Closed CarloAmodeo21 closed 1 year ago

CarloAmodeo21 commented 1 year ago

Hi everyone,

Thank you for your effort in uploading all of this. This is very useful. I have a quick question regarding the train_sr_model.py script, as it seems to be pointing to a pretrained networks (allen_sr_weights.h5) which I cannot find on the repo. Is this .h5 publicly available? Also, what is the dimensions of the files you use to train? It seems to me that it is 256x256x3, is that correct? Are the nifti files containing only 3 slices?

Best, Carlo

ntustison commented 1 year ago

There are a couple of “allen” weights I haven’t uploaded yet. I plan to upload them soon.

CarloAmodeo21 commented 1 year ago

Awesome, thank you. Would you mind sharing some tips on how to run the training?

I loaded the architecture (and the weights of the pretrained model) that is available through the antspynet.get_pretrained_network("mriSuperResolution"), and have uploaded some of my low resolution and high resolution pairs of images.

Everything goes smooth until when I get this error:

Graph execution error: Detected at node 'combined_loss_fixed/model_3/lambda/sub_1' processed = Lambda(lambda x: (x - vgg_mean) / vgg_std)(vgg_input_image) Node: 'combined_loss_fixed/model_3/lambda/sub_1' Incompatible shapes: [2,128,96,32] vs. [3]

Where 2 is my batch size, 128x96x32 is my HighResolution nifti image size, but I really do not understand what that 3 is for.

If you had any suggestions, that would be very appreciated.

ntustison commented 1 year ago

Why would you load "mriSuperResolution"?

CarloAmodeo21 commented 1 year ago

Because it is the only pretrained network I could find on the antspynet repo.
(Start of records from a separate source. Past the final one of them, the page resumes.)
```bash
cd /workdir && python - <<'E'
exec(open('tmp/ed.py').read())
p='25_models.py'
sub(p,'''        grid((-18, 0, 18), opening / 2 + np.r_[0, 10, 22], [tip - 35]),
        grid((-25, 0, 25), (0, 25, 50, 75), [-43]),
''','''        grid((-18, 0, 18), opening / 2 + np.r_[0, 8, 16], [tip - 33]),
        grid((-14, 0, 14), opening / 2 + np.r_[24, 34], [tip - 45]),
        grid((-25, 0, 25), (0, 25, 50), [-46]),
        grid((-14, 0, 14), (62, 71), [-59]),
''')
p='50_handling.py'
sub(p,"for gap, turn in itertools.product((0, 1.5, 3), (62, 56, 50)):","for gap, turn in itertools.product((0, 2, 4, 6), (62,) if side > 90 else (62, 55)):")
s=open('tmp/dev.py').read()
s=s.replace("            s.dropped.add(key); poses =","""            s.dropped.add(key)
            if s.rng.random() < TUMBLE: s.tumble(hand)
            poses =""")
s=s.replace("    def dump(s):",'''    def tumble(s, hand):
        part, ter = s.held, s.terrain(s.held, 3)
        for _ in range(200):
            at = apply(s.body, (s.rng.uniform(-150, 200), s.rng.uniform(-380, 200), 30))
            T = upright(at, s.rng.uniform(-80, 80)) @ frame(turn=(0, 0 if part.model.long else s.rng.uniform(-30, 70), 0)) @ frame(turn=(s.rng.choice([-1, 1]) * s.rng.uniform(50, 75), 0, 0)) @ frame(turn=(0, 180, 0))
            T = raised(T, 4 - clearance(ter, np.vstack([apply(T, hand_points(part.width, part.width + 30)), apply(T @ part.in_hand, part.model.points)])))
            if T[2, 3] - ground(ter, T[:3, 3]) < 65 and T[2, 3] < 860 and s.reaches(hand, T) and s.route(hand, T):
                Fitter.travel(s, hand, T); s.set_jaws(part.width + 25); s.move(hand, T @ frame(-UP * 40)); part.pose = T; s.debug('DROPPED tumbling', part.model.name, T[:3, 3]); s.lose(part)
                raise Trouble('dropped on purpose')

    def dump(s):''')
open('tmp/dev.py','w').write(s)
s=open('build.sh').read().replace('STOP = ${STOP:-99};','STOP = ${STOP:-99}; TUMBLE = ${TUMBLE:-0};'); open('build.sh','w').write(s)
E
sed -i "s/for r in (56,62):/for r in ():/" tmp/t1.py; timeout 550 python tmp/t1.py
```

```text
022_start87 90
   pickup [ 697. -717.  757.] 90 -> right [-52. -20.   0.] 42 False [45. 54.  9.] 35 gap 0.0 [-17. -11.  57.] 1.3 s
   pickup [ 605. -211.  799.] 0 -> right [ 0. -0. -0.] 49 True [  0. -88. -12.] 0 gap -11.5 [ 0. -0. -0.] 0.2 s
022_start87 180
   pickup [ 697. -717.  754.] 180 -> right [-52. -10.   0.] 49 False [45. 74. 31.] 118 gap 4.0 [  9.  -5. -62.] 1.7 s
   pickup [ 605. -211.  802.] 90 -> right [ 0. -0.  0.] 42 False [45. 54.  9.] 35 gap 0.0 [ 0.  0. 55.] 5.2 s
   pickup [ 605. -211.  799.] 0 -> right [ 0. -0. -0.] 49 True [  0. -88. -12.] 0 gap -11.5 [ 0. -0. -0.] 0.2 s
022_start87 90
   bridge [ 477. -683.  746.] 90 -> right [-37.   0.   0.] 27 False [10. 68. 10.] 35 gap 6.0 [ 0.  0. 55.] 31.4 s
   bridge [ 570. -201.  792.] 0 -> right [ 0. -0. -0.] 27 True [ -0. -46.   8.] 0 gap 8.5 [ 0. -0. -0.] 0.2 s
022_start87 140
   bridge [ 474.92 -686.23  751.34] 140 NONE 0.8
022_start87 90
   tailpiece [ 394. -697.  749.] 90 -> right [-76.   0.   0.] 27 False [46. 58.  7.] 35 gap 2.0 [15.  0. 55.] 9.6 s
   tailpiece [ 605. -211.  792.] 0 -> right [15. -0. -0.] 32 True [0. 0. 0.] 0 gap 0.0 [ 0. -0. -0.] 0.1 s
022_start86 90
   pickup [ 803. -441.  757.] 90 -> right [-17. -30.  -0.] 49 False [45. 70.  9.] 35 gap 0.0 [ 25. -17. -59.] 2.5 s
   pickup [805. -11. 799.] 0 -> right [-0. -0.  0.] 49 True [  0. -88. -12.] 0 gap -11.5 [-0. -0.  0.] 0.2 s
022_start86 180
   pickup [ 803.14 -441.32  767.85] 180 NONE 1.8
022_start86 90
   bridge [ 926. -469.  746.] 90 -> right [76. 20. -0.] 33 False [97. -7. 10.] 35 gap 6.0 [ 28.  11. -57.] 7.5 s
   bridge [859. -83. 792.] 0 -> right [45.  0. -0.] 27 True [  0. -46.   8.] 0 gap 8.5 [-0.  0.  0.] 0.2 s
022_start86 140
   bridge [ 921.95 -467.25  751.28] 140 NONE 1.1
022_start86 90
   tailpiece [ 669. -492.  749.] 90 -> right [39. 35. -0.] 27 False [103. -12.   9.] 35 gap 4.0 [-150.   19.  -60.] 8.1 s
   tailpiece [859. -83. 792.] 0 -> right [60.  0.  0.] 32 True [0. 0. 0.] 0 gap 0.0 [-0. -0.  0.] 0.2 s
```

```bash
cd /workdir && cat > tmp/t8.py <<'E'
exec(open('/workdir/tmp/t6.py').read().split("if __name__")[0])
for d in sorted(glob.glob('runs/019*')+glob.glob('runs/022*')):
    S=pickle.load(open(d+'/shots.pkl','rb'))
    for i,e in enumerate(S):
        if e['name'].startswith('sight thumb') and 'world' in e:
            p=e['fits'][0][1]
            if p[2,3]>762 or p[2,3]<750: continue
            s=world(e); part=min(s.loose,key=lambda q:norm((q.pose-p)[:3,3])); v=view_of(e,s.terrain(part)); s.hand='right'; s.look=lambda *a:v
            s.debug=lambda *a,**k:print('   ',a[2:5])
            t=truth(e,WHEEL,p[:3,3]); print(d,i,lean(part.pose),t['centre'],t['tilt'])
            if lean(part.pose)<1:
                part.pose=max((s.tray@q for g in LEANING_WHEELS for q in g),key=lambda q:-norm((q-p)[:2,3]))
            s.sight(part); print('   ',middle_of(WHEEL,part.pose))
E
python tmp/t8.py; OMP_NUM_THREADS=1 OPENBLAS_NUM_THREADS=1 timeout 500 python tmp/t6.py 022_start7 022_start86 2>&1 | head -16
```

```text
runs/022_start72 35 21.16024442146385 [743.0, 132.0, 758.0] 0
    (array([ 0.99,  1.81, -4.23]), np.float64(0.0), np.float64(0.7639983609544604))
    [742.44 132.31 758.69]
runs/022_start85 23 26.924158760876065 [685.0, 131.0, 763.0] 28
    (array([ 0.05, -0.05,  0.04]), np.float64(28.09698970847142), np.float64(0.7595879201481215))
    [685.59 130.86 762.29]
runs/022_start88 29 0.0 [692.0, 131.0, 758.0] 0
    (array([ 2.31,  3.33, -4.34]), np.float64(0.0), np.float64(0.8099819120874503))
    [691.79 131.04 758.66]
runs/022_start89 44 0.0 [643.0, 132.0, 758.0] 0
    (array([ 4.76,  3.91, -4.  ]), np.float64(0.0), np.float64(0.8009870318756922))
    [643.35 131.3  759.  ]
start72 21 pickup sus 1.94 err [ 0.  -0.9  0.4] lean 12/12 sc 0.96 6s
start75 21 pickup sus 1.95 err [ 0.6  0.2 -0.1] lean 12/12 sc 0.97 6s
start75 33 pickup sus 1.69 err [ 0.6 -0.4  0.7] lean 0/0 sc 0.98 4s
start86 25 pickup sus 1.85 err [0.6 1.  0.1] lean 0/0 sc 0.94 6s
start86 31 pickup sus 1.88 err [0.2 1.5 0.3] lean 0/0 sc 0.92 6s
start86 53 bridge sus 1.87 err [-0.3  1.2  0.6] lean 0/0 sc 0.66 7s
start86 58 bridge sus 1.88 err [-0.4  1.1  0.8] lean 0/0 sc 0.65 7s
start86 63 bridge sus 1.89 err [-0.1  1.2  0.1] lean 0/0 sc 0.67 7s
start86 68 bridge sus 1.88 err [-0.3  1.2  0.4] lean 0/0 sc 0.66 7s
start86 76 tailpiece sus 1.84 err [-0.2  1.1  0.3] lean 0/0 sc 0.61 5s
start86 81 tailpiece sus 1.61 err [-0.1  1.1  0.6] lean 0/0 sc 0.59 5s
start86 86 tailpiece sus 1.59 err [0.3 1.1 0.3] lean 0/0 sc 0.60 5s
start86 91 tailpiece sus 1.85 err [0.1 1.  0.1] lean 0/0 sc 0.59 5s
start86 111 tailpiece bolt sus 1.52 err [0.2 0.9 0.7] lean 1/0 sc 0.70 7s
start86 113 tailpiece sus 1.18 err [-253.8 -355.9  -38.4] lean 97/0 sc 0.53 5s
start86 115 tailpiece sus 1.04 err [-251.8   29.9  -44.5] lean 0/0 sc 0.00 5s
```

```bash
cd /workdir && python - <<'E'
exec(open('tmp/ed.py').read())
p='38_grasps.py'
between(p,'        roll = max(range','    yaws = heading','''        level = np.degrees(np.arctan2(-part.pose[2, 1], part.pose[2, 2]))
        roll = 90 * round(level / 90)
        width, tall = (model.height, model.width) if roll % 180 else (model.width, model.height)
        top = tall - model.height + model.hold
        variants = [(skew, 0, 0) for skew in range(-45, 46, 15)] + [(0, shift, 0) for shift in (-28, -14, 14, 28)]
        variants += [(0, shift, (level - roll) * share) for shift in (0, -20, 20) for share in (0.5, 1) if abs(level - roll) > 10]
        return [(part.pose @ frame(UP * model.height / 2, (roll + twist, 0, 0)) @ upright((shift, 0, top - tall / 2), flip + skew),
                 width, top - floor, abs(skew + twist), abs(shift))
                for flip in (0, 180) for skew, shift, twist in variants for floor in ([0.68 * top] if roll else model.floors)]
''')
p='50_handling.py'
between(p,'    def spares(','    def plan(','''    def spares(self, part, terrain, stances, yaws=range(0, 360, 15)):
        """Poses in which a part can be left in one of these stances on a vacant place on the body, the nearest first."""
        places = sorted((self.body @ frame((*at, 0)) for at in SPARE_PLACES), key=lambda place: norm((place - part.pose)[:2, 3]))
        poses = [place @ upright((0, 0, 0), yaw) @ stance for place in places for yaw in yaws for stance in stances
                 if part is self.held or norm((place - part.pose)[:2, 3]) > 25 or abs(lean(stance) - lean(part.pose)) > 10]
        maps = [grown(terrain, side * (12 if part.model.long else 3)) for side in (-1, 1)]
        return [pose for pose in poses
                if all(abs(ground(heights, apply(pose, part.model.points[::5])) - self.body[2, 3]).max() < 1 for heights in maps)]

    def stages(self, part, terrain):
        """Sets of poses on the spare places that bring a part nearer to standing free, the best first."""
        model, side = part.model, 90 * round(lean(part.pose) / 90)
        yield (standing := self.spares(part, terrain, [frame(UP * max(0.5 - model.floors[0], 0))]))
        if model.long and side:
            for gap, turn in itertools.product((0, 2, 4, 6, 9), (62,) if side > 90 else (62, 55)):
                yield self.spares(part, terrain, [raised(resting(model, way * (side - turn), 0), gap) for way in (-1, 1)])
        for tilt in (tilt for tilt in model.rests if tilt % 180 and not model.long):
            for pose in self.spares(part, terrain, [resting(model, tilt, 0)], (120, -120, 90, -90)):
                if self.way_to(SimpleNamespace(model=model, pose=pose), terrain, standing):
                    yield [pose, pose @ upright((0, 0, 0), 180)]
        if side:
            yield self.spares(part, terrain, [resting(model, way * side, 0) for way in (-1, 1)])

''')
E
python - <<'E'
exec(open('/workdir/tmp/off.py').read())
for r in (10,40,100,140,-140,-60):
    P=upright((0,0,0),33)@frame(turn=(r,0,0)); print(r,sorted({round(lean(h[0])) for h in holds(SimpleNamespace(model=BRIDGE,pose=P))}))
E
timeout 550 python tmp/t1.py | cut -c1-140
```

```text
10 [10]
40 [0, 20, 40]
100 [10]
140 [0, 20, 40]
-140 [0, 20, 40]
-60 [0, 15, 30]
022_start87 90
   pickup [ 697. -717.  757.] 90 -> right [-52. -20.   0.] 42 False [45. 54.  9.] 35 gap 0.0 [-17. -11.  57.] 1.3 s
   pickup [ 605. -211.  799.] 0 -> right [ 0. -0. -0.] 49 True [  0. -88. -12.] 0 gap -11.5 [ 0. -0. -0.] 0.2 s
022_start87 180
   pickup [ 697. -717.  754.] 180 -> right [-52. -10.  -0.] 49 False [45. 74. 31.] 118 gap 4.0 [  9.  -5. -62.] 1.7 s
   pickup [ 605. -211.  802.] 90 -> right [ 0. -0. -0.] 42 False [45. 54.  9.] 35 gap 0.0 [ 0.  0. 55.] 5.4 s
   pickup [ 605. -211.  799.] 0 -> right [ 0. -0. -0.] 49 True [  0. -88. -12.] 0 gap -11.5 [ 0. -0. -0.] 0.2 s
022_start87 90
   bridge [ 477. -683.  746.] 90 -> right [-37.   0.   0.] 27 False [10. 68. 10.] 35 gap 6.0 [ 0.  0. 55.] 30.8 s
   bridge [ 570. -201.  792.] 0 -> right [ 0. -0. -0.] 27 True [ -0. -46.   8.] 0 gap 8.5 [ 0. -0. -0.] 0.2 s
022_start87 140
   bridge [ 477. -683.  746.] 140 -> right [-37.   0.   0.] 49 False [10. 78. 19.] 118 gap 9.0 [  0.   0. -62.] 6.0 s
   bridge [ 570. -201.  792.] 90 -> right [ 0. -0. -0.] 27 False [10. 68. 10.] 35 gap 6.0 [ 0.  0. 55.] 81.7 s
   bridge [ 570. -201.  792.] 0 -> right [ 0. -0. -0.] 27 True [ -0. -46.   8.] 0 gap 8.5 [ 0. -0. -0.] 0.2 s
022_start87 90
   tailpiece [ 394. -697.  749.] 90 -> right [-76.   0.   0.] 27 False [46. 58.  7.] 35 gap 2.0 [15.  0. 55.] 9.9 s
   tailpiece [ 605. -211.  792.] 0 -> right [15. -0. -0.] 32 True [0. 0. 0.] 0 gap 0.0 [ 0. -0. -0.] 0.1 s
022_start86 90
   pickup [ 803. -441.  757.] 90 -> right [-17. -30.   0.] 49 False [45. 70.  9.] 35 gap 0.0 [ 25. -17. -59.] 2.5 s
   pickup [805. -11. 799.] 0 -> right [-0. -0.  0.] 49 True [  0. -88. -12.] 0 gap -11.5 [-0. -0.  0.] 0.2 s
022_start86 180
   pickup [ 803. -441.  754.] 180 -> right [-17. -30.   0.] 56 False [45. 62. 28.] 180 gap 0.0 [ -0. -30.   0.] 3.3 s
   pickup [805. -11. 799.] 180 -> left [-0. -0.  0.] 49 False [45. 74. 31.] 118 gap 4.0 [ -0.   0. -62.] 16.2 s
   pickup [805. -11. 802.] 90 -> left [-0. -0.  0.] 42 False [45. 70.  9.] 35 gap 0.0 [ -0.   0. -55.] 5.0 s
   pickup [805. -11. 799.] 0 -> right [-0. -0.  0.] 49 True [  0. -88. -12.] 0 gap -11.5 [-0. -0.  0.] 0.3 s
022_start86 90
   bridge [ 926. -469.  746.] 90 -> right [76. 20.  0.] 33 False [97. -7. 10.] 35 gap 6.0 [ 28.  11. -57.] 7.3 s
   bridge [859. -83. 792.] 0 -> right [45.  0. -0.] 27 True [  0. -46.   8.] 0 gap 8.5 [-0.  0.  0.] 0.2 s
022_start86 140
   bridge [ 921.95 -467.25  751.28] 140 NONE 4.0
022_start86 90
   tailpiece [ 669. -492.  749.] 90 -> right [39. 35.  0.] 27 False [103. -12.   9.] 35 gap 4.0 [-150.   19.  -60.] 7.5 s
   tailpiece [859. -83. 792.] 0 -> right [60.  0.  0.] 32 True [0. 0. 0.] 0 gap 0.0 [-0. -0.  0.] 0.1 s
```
So that I could further fine tune it on my data. However, the problem I am facing is related to the loss function (which was pretty much clear from the error message). When I use another loss function, say loss_total = tf.keras.losses.MeanSquaredError(), the training runs smooth. I will keep trying debugging the issue with the previous loss. Again, if you happen to have any suggestions that would be awesome. Thanks

ntustison commented 1 year ago

Thanks. So it's just puzzling to me that, in the context of this thread involving super-resolution of 2-D histology RGB images, that you would try to load weights corresponding to 3-D scalar MR images.

I don't have any suggestions other than what's in the training script. In fact, this repo is more of a personal storage place for my own training scripts as they don't really fit within ANTsXNet proper. And especially with any custom loss functions I use, you're pretty much on your own for figuring out how to apply them to your data.